Participação dos trabalhadores é fundamental
A NR-1 dispõe que os documentos integrantes do PGR – Programa Geral de Riscos devem estar sempre disponíveis aos Sindicatos, bem como a consulta e participação dos trabalhadores no processo de gerenciamentos de riscos ocupacionais, ou seja, na gestão de saúde e segurança do trabalho. Esta é exatamente uma das reinvindicações dos bancários na Campanha Nacional da categoria.
“Reivindicamos que os bancos assegurem a participação dos bancários e do sindicato em todas as etapas do Gerenciamento de Riscos Ocupacionais (GRO), compreendendo a elaboração, implementação, acompanhamento e revisão do Programa de Gerenciamento de Riscos (PGR), do inventário de riscos e dos demais instrumentos previstos na NR-1”, explica uma das coordenadoras do Comando Nacional dos Bancários, Neiva Ribeiro.
Para isso, os bancários propõem que sejam instituídos, em cada banco, um Comitê Permanente de Gestão de Riscos Ocupacionais, de caráter paritário, composto por representantes do Sindicato, da CIPA e do SESMT, com a finalidade de acompanhar, intervir e deliberar sobre os processos relacionados ao GRO e ao PGR.
Na negociação realizada com a Fenaban em 30 de julho, os banqueiros sinalizaram disposição para debater periodicamente o Programa de Gerenciamento de Riscos (PGR) nas Comissões de Organização dos Empregados (COEs) e na mesa nacional de negociação.
“Consideramos um avanço e esperamos que estes debates resultem em medidas para prevenir o adoecimento”, avaliou Juvandia Moreira, presidenta da Contraf-CUT e também coordenadora do Comando Nacional dos Bancários.
Bancos lideram ranking de afastamentos acidentários (B91) por saúde mental
Embora os bancos representem apenas 0,7% do estoque de empregos do país, foram responsáveis por 2,8% do total de afastamentos acidentários registrados pelo Instituto Nacional do Seguro Social (INSS) em 2024.
Quando considerados apenas transtornos mentais e comportamentais, os bancos múltiplos lideraram o ranking de atividades com maior número de afastamentos acidentários por saúde mental, com 1.946 registros, e ficaram na quinta posição nos afastamentos previdenciários, com 8.345 ocorrências.
“O alto índice de adoecimento por transtornos mentais na nossa categoria pode ser atribuído ao modelo de gestão dos bancos, marcado por metas abusivas, pressão por resultados, assédio e sobrecarga, riscos psicossociais descritos na NR-1. Reivindicamos a participação efetiva dos trabalhadores e sindicatos no GRO e PGR para que estas ferramentas não sejam apenas protocolares nos bancos.
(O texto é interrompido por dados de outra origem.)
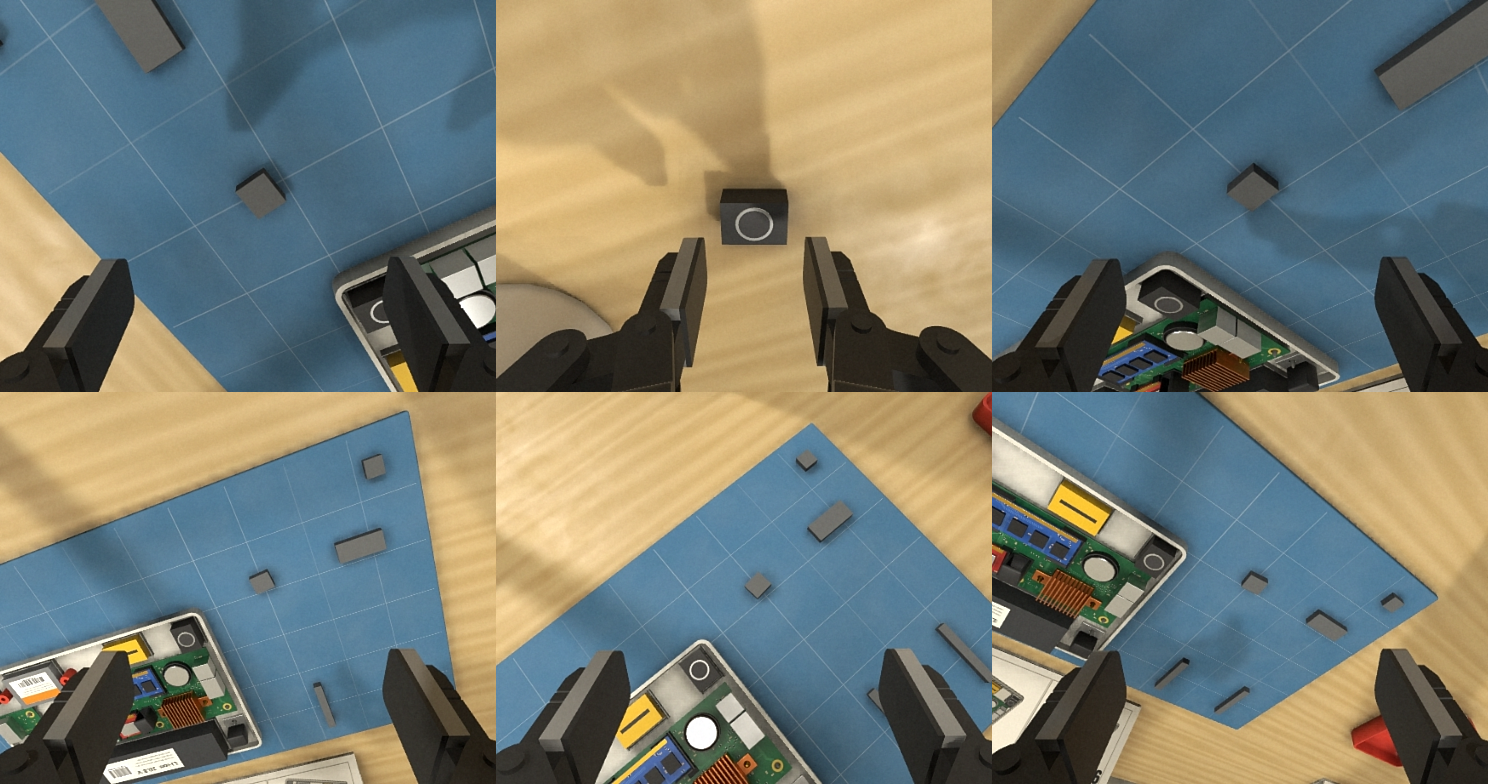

Para que elas resultem em ações concretas e efetivas para prevenir e enfrentar o adoecimento”, enfatiza Neiva.
Como provar que o transtorno mental tem relação com o trabalho?
De acordo o psiquiatra Leandro Savoy, entrevistado pela jornalista Rafaela Zem para reportagem do portal G1, transtornos mentais costumam surgir de forma gradual, silenciosa e por uma combinação de fatores. Diante disso, a Justiça não analisa se o trabalho foi a única causa da doença, mas se ele teve participação ou agravou o desencadeamento e a evolução do quadro.
Para isso, é analisada a dinâmica do trabalho e fatores de risco como metas abusivas, jornadas exaustivas, pressão por resultados, assédio, entre outros. Também são levados em consideração os níveis de adoecimento geral em determinado setor ou empresa; e a postura adotada pela empresa em casos semelhantes.
Condenações
A reportagem do G1 cita exemplos de condenações relacionadas com o adoecimento mental dos trabalhadores.
A condenação do Atacadão, em agosto do ano passado, com pagamento de indenização de R$ 5 milhões, devido a uma ação coletiva do Ministério Público do Trabalho, que reuniu diversos relatos de assédio moral e sexual, além de evidências de adoecimento mental entre funcionários.
E a condenação do Santander, em outubro de 2024, ao pagamento de indenização por dano moral coletivo devido a práticas de assédio moral e conduta discriminatória.
Em nota enviada ao portal G1, o Atacadão afirma que a decisão de primeira instância foi favorável à empresa e disse manter canais de denúncia, treinamentos preventivos e medidas disciplinares. A rede disse ainda que já recorreu da decisão.
Por sua vez, o Santander afirma que o caso segue em discussão e que possui políticas de prevenção, governança e canais internos de denúncias.
Bancários devem denunciar ao Sindicato
A secretária de Saúde da FETEC-CUT/SP e diretora do Sindicato dos Bancários de Araraquara e região, Rosângela Lorenzetti, ressalta a importância de os bancários que vivenciem situações de assédio moral ou sexual, pressão excessiva, metas abusivas ou qualquer outro fator de risco psicossocial procurarem por seus sindicatos.
“É importante que o trabalhador não enfrente sozinho uma situação de assédio ou de sofrimento relacionado ao trabalho. Procure a Secretaria de Saúde ou a Secretaria Jurídica do seu Sindicato e faça a denúncia. O movimento sindical tem instrumentos para acolher e orientar os trabalhadores, encaminhar as denúncias com garantia de sigilo, e buscar soluções inclusive por meio da negociação com os bancos e da atuação jurídica. Dar visibilidade a esses casos também é uma forma de fortalecer a luta por ambientes de trabalho mais saudáveis, seguros e livres de violência”, destaca Rosângela.
Bancários e bancárias podem contatar o Seeb Araraquara e região pelo (16) 98115-6150 ou falar diretamente com um de nossos dirigentes nas agências.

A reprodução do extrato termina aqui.